Надя еще не работала, когда у них родились близнецы. Пособие ей никакое не полагалось — и денег стало остро недоставать, к тому же у них не было еще ничего — ни кружки, ни ложки.
— Ну и отлично! — бодрилась Надя. — Это еще даже лучше, когда все с нуля, с пустого места…
Но Александр Иванович отпросился тогда в линейщики — начальником участка Горновского, пригородного ДРСУ. Там полагались повышенный районный коэффициент, полевые, увеличенная премия.
Домой он возвращался поздно — часов в девять, а уезжал в шесть утра. Надя неизвестно когда поднималась и всегда успевала приготовить к отъезду горячий завтрак. Он противился: ей и без того не давали спать сыны — но Надя, кажется, была упрямее его. Можно было бы, конечно, оставаться на ночь в вагончике, на трассе, как это часто делали прораб и оба мастера, но Александр Иванович не выдерживал: и тревожился за ребят, которые часто болели, и скучал по Наде — по ее ласкам, по теплу ее тела, по волосам, уткнувшись лицом в которые он так легко и сладко засыпал.
На участке он отработал почти три года, пока не перевели в аппарат управления руководителем отдела.
А дальше уже пошло легче: ему многое удавалось, его хвалили, он быстро продвигался по службе — и Надя даже говорила:
— Если бы ты жил в Москве, то давно бы стал министром…
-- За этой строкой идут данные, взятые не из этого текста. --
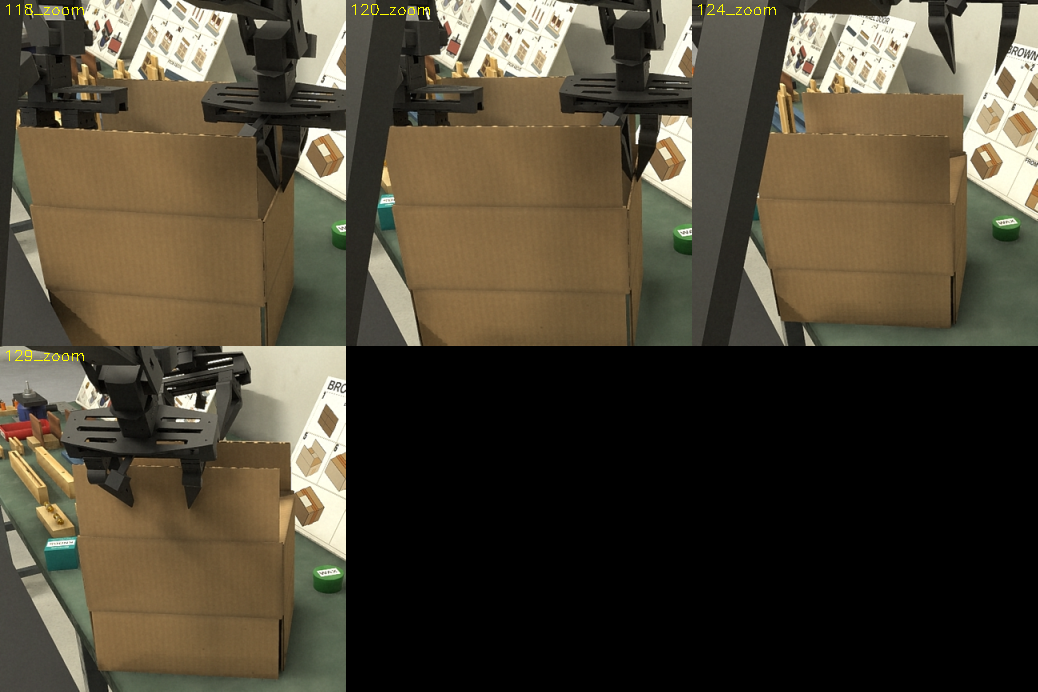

Но это чувство непонятной вины перед ней — боязни, что ли, сделать ее несчастной — нет-нет да и всплывало в нем, особенно тогда, когда нависала какая-нибудь угроза: при следствии, к примеру, по пожару на складе ГСМ или в больнице — после инфаркта, а сильнее всего почему-то сегодня, сейчас.
— Ну Надя… ну не хмурься… — пожал он ее локоть. — Ничего страшного пока не произошло.
— То есть? — еще более насторожилась Надя.
— То есть, — спохватился он, — даже не пока… а вообще…
Надя молча смотрела на него.
— Просто я решил с понедельника пойти в отпуск, — вспомнил вдруг он.
Отпуск в этот момент показался ему спасением от всего — и от разговора с Надей, и от срочного решения своей судьбы: ведь за месяц многое могло случиться.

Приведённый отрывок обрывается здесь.